AusIMM board director René Sterk discusses the impact of the JORC Code, clears up some of its misconceptions and details the importance of education in this space.
The Joint Ore Reserves Committee (JORC) has been an integral part of the Australian mining industry since its inception in 1971.
JORC was originally made up of members from parent organisations, the Minerals Council of Australia (MCA), the Australian Institute of Geoscientists (AIG) and the Australasian Institute of Mining and Metallurgy (AusIMM).
It was created out of a need for improved accuracy and accountability by miners in response to the Poseidon NL stock market bubble of 1969.
Poseidon’s discovery of the Windarra nickel deposit near Laverton, Western Australia, sparked an investor frenzy that saw the company’s share price rise from $1 in September 1969 to $280 in February 1970. When results from the deposit proved to be disappointing, a ripple effect ensued across the mining market.
“It was quite a catastrophe and this was how the code came into being,” says René Sterk, founder of RSC Consulting and AusIMM board director.
“It basically created a system of control and accountability so that announcements for investors and potential investors would have all the facts and information. It forced miners to be transparent.”
Poseidon’s mishap is included as a case study in an online course developed by AusIMM designed to teach people about JORC. The Online professional certificate in JORC Code reporting incorporates six modules over eight weeks. The course discusses not only the importance of the code within the context of the minerals industry and how best to interpret its results, but also clears up some of the misconceptions surrounding its use.
Primarily, the code is designed to provide a mandatory system for the classification of exploration results, resources and reserves through the lens of transparency, materiality and competence.

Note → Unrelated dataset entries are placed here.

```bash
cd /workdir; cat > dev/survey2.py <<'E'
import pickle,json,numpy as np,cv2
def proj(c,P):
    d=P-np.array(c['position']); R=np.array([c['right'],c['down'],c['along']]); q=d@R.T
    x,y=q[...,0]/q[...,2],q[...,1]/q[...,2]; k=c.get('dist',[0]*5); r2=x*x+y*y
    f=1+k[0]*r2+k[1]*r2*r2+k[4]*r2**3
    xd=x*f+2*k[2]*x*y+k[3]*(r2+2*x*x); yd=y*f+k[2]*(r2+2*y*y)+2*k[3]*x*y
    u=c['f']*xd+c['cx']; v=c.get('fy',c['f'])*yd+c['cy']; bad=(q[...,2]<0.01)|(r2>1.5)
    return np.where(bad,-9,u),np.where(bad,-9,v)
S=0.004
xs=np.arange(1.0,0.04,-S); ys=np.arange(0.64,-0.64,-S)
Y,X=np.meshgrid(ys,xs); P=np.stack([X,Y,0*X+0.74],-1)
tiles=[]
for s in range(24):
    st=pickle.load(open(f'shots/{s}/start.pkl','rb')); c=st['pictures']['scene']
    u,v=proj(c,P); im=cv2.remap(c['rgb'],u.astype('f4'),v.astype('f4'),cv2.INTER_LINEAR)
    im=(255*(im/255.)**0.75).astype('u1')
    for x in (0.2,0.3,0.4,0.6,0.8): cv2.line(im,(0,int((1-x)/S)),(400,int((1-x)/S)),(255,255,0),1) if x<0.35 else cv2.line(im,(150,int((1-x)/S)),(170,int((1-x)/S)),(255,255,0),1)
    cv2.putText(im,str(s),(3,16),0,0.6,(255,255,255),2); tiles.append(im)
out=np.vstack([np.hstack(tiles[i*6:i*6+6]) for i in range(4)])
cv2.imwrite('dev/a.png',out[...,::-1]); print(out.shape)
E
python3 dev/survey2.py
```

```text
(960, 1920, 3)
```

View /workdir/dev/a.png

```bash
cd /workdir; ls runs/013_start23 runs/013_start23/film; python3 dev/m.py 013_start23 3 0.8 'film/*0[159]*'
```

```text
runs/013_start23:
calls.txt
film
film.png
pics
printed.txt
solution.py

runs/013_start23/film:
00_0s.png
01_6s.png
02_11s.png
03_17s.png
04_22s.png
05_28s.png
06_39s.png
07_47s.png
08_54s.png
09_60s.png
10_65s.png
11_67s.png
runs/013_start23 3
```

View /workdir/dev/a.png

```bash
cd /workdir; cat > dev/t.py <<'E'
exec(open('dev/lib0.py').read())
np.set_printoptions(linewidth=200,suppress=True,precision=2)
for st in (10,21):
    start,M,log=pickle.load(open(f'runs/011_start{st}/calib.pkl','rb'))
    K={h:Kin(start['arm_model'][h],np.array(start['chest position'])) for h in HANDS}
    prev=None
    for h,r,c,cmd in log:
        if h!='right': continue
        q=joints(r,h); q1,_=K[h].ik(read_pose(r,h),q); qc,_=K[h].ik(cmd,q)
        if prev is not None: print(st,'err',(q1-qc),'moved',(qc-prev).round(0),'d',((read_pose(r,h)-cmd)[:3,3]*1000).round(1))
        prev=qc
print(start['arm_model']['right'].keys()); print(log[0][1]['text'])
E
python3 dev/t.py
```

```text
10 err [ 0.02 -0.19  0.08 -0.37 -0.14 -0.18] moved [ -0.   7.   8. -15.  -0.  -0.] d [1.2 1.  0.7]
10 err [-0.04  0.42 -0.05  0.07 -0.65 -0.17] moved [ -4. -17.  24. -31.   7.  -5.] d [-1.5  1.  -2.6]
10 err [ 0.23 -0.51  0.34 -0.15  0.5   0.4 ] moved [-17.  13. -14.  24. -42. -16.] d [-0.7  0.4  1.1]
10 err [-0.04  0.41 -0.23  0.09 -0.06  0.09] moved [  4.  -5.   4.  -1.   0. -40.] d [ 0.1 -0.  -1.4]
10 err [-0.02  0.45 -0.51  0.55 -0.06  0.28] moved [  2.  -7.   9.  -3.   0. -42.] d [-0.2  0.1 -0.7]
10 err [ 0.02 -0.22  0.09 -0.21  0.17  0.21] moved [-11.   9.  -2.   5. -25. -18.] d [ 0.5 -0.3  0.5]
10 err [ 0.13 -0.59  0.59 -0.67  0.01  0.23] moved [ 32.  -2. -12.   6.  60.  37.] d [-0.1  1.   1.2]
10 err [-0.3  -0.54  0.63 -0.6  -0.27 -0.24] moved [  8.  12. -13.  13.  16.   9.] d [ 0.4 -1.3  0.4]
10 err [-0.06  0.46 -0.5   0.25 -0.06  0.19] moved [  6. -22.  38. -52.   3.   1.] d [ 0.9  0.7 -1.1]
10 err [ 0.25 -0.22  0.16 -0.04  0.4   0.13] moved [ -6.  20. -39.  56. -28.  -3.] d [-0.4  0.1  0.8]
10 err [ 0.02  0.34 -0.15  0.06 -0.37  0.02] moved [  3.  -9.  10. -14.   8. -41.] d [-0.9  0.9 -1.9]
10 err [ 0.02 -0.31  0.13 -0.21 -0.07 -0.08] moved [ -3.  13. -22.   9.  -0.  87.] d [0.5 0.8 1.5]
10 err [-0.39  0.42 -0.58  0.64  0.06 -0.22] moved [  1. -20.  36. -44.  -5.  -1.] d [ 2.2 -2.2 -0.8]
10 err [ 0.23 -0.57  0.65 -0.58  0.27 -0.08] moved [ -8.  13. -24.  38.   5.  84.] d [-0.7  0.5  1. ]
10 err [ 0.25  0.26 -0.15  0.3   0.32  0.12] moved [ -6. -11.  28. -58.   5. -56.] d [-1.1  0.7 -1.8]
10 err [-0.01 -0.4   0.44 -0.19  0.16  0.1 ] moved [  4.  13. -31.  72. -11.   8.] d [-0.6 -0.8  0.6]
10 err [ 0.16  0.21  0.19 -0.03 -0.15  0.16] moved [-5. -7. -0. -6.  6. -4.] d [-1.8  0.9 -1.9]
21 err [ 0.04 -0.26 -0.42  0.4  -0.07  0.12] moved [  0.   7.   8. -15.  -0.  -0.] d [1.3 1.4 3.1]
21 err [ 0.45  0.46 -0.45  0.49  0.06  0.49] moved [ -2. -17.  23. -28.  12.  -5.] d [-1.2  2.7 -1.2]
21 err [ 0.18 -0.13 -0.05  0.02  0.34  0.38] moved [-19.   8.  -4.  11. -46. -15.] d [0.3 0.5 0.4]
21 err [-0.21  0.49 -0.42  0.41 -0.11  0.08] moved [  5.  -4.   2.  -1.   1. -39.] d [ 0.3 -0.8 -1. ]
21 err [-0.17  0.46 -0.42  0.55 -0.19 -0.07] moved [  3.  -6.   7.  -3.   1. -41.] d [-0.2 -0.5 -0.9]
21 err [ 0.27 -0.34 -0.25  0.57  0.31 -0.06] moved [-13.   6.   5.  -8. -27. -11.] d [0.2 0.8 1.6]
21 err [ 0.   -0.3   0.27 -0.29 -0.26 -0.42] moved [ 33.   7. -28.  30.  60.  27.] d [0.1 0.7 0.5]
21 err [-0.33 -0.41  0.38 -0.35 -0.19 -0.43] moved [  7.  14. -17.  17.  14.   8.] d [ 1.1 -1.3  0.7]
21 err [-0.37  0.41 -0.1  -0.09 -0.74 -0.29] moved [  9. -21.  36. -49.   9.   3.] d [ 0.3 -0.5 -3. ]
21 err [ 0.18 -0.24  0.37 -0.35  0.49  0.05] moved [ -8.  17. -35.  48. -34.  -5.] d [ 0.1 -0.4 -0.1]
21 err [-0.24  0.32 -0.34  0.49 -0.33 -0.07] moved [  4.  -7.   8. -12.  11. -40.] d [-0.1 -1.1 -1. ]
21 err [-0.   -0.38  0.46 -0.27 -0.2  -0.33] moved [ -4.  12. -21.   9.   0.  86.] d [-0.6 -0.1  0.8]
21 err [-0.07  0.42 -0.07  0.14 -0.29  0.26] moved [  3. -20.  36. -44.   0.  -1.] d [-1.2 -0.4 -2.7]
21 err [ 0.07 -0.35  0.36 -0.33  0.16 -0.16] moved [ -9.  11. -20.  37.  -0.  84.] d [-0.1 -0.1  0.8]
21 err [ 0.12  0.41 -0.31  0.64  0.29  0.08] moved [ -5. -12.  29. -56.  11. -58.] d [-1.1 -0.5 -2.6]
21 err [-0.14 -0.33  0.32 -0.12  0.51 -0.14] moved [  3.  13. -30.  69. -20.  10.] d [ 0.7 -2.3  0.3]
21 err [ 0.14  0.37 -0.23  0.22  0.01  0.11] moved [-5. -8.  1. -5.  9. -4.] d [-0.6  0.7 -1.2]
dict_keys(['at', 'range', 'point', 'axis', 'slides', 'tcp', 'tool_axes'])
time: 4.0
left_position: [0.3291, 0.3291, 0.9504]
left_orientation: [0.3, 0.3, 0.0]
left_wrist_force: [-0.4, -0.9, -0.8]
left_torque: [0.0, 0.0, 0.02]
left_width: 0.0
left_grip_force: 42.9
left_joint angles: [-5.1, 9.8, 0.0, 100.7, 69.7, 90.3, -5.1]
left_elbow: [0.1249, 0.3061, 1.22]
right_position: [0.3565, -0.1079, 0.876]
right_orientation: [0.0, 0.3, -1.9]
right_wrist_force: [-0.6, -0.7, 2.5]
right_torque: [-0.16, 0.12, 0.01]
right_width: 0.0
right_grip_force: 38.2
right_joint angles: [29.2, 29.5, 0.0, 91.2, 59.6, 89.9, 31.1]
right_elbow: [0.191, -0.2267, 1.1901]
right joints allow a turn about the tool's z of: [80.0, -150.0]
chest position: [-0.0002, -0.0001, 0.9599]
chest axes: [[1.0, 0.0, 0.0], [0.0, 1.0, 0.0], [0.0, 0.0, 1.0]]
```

AusIMM is also developing a second shorter iteration of the course for company directors, investors and executives to understand the basics of the code in the context of appropriate public reporting.
Given the code’s ubiquitous nature, some misconceptions surrounding its aims have arisen over time. Sterk says the code is sometimes misinterpreted as a stamp of quality for operations, which can lead to potential misunderstandings. It is often used for reporting on international operations outside Australasia, such is the renown of the code.
“People talk about things such as JORC resources or JORC drilling — evoking the ‘JORC brand’ if you like — to lend some of the technical work that was done with more credibility,” he explains. “It’s a way to report your findings, not a way to describe the quality of your work.”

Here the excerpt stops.